En raison du risque d’un épisode explosif de grande ampleur, avions et hélicoptères ne sont plus autorisés survoler les cratères
Le sommet du volcan, zone interdite

Tandis que la lave coulait à flots dans les Grandes pentes et se déversait dans l’Océan hier soir encore sous les yeux d’un public émerveillé, l’observatoire volcanologique du piton de la Fournaise gardait les yeux rivés sur les écrans de contrôle, confronté à une crise sismique comme il n’en a jamais connue depuis sa création.
Dès l’après-midi de vendredi, les alarmes ont commencé à se déclencher à un rythme de plus en plus élevé à l’observatoire : après les 89 événements enregistrés ce jour-là, leur nombre est passé à 330 samedi et, hier, leur nombre avait atteint les 530 pour les premières dix heures de la journée. Autant dire qu’on allait passer très allègrement la barre des 1000 séismes pour la journée de dimanche.
L’exemple de 1986
Une des hypothèses évoquées dans notre édition d’hier par les chercheurs de l’observatoire pour expliquer ce tournant dans l’activité actuelle du piton de la Fournaise, semblait prendre corps ce week-end : cette incroyable sismicité semble de mieux en mieux correspondre, selon eux, à une amorce d’effondrement massif en zone sommitale du volcan. Pour schématiser, l’éruption en cours ainsi que les précédentes, qui ont vraisemblablement vidangé en bonne partie le magma stocké à faible profondeur sous le sommet, auraient laissé un vide dans l’édifice volcanique, déstabilisant l’équilibre du système. Or, la nature ayant horreur du vide, la voûte de cet édifice serait en train de s’affaisser aujourd’hui.
S’il s’agit bien d’un tel phénomène, ces réajustements seraient à l’origine des signaux sismiques qui, hier soir, s’enchaînaient désormais au rythme de plusieurs par minute depuis la fin de l’après-midi.
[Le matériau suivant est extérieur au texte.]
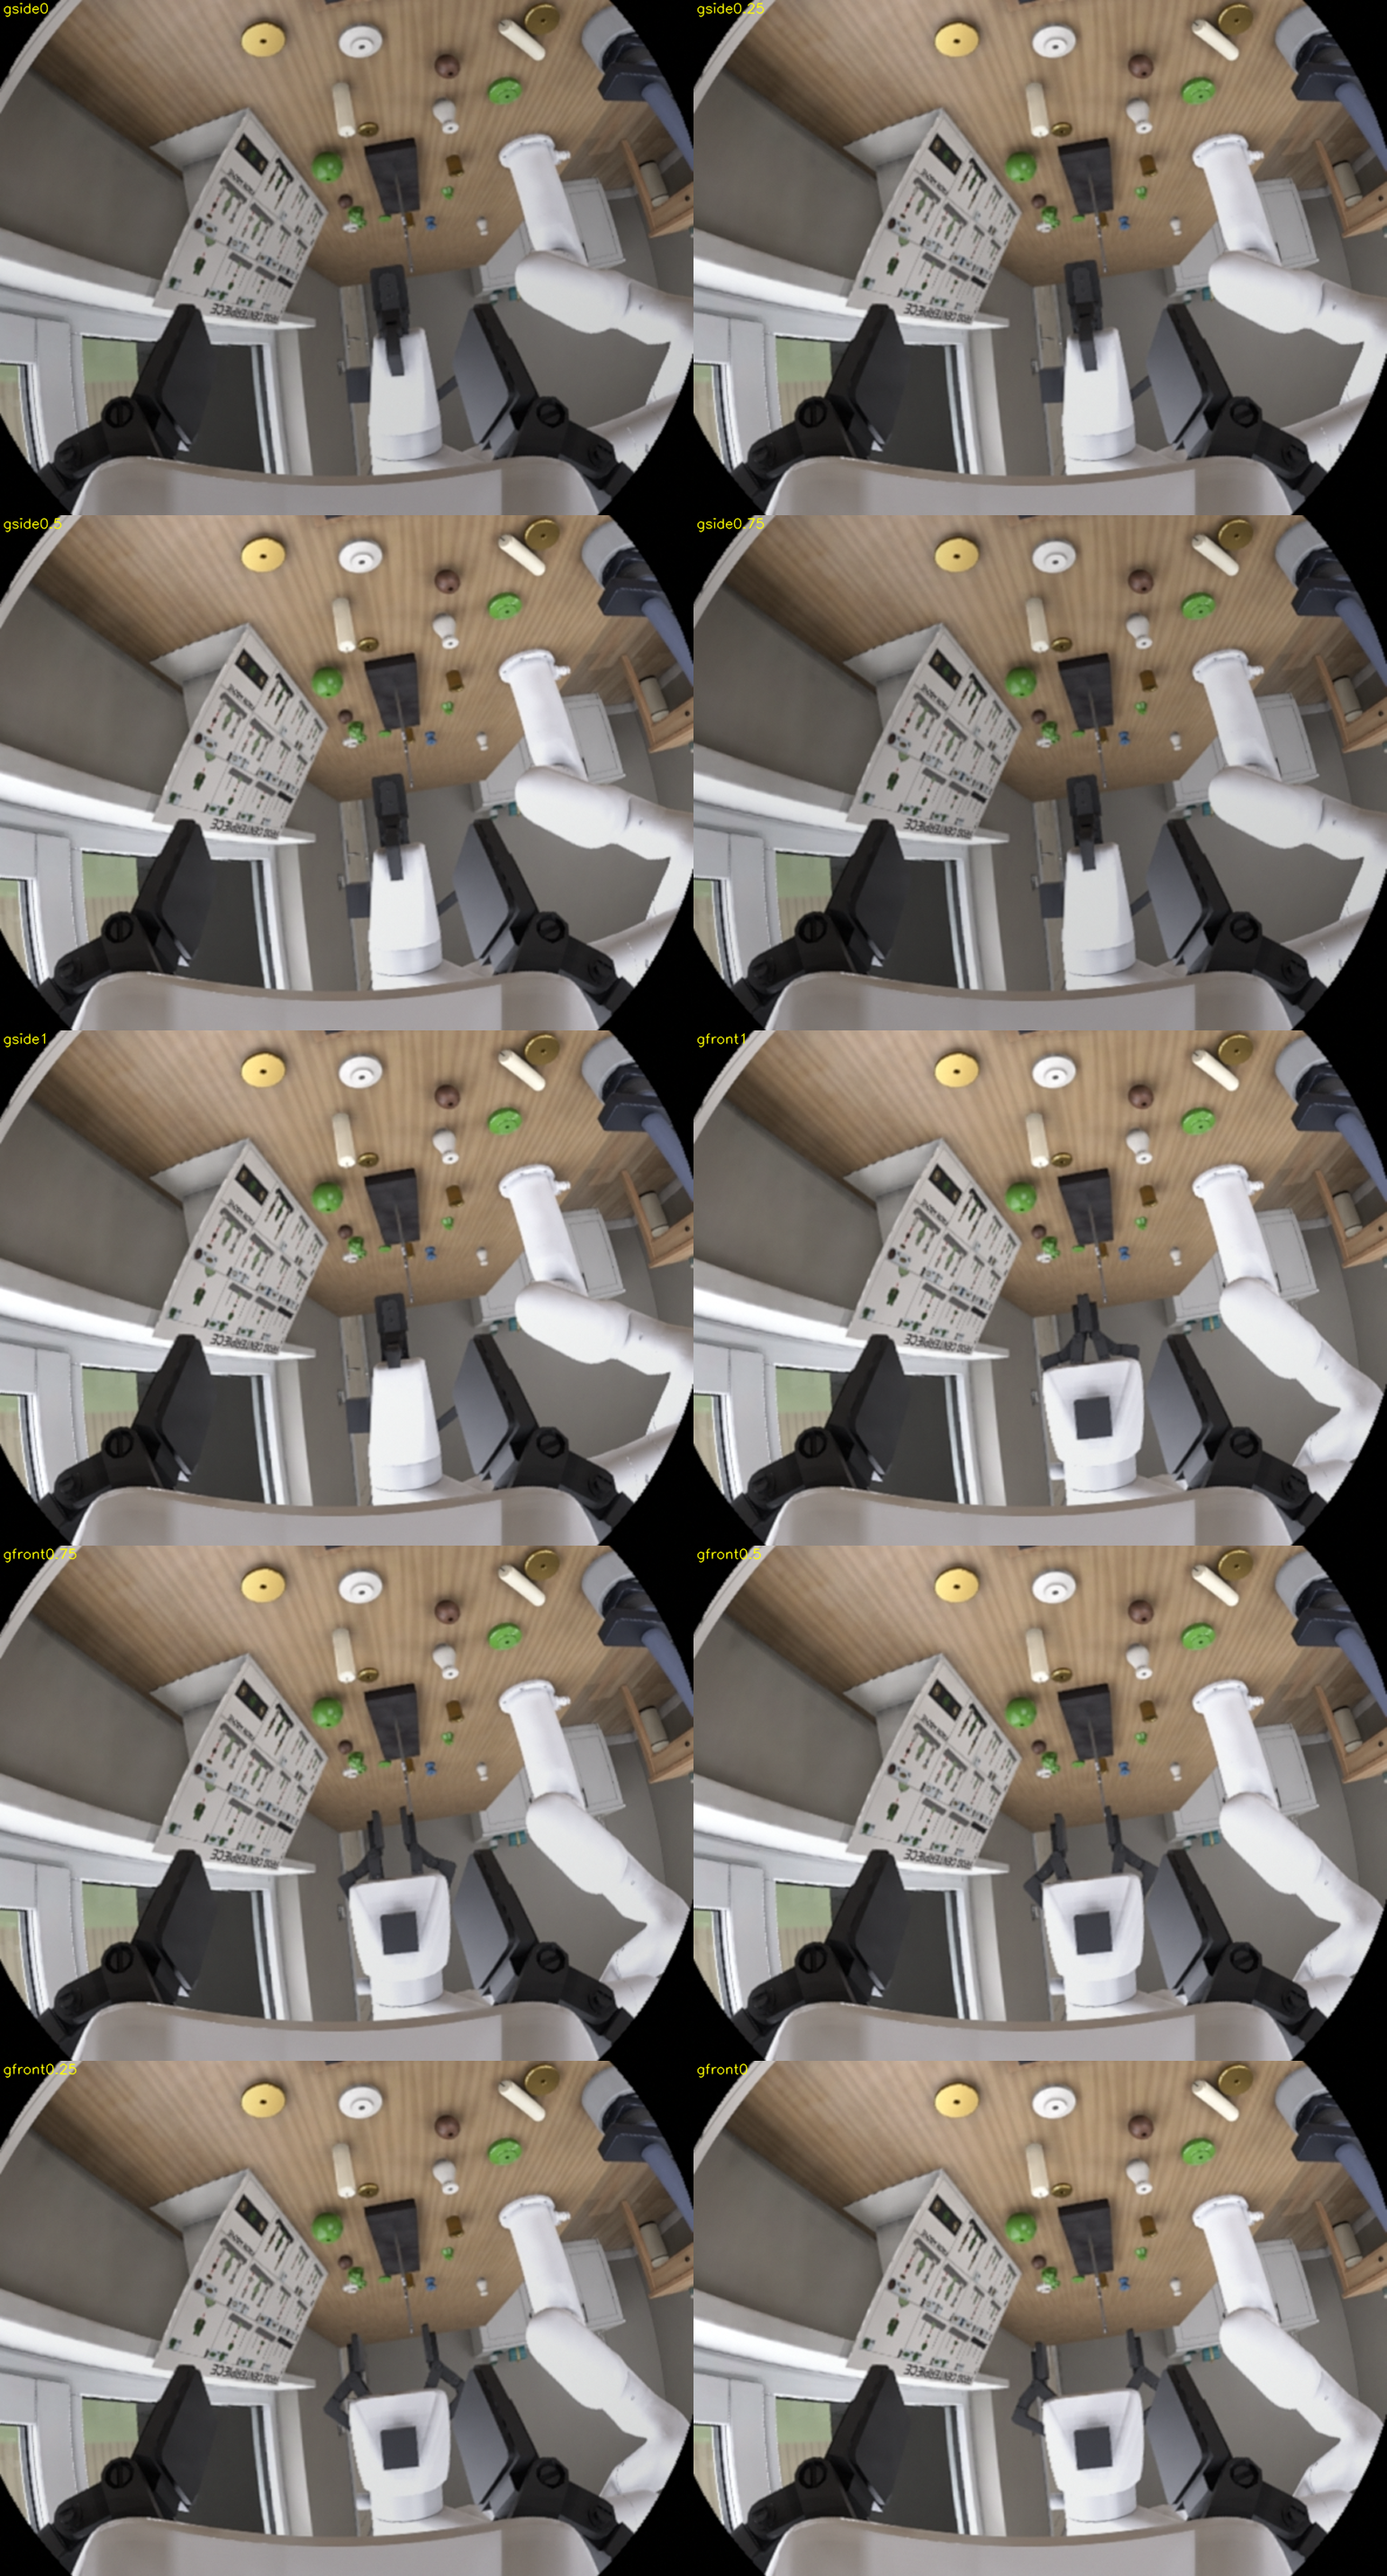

Combien de temps va durer cette situation ? Les scientifiques ne disposent que d’un seul cas d’étude véritable, lié à l’éruption de 1986. Cette année-là, la lave avait jailli successivement, en trois phases distinctes, à des altitudes de plus en plus basses, hors enclos finalement, dans les hauts de Saint-Philippe. La dernière avait vu le magma sortir du sol à 30 m d’altitude, éruption la plus basse pour la période historique, à quelques centaines de mètres seulement de la mer dans laquelle il s’était jeté. En fin d’éruption, le volcan ayant été saigné à blanc, une sismicité sans équivalent connu avait agité le volcan pendant près de quatre jours, débouchant sur une gigantesque explosion nocturne qui avait pulvérisé des blocs rocheux sur une zone estimée à environ 1 kilomètre carré : au fond du cratère Dolomieu, au sommet du volcan, s’était ouvert un “pit crater” (un puits) de plusieurs dizaines de mètres de diamètre et de profondeur.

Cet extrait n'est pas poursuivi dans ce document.